After the hospital, I get to go home. The pain is still there, but the pain management system is not what it was. And then I realize that I get to deal with not just the pain. I also get to plunge headfirst into an estrogen-free existence. The hormones driving my body systems for 30 years are gone now. Just like that. No gradual transition. I get to jump on the fast-track to old-ladyhood lest I miss that phase on my way out the door.

Finally, two days after leaving the hospital, my stitching breaks open. A visit to an ER and back to the surgeon nets a solution that has your software engineer husband learning how to be a nurse.

How could we ever have imagined, at 42 and 41 that this would have been our lives?

All of this is no good for the brain. It starts wandering off to it’s favorite dark places. As I am being cared for by my husband, I begin to draw parallels to my future home hospice care. In my own room, but in a hospital bed. Will he have to bathe me? Change my clothes? The vast unfairness of it all begins to hit.

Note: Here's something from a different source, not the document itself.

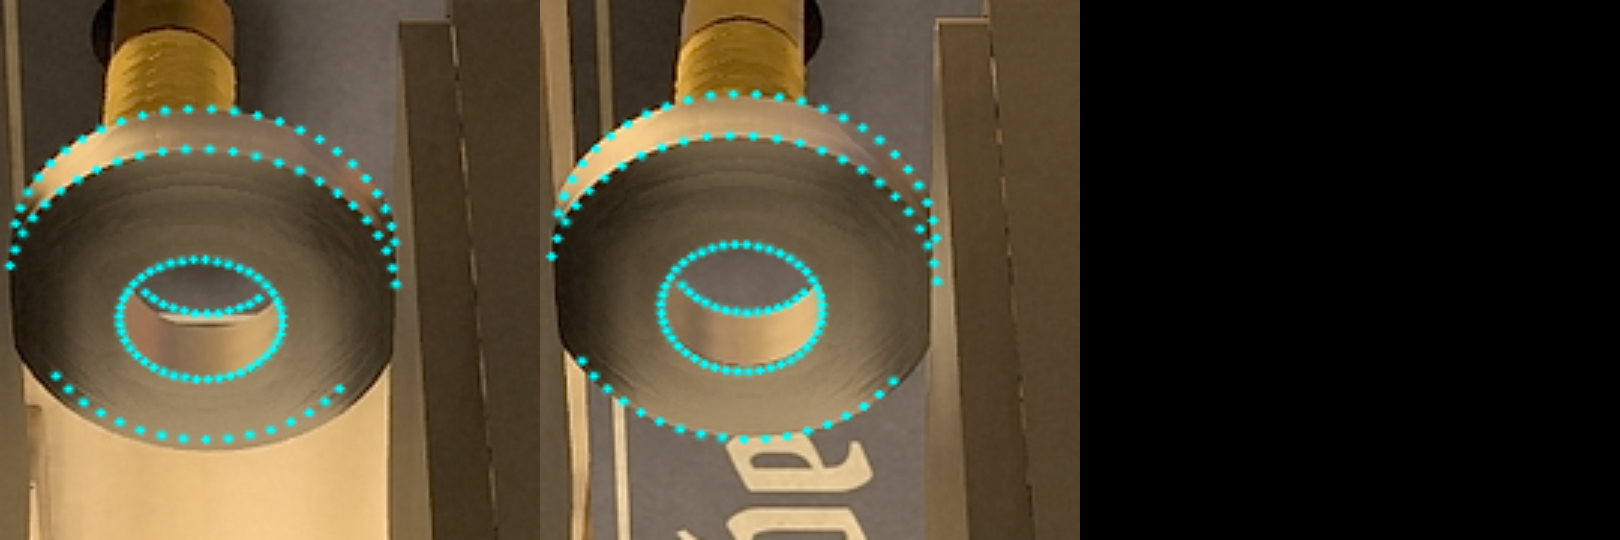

And what about the pain? If they can’t give me anything to meaningfully help with the hormonal changes or do more than simply dull the pain, how can I trust that they will be able to do so at the end? When I am possibly delerious and am unable to advocate for my own needs?

My last post had me in the thick of all of this. And rather than being fake, or avoiding writing, I decided to just let it all go. I know that it came across as whining, and I don’t care.

Part of my goal with this blog is to show the truth of the heart and brain’s experience with terminal cancer. My last post was part of that truth.

Here’s another truth. This week was a little better. My wound is not healed, but it’s slightly better. My pain hasn’t gone away, but it’s slightly duller. My hormone crash hasn’t gone away, but I’ve developed work arounds to make it slightly more bearable.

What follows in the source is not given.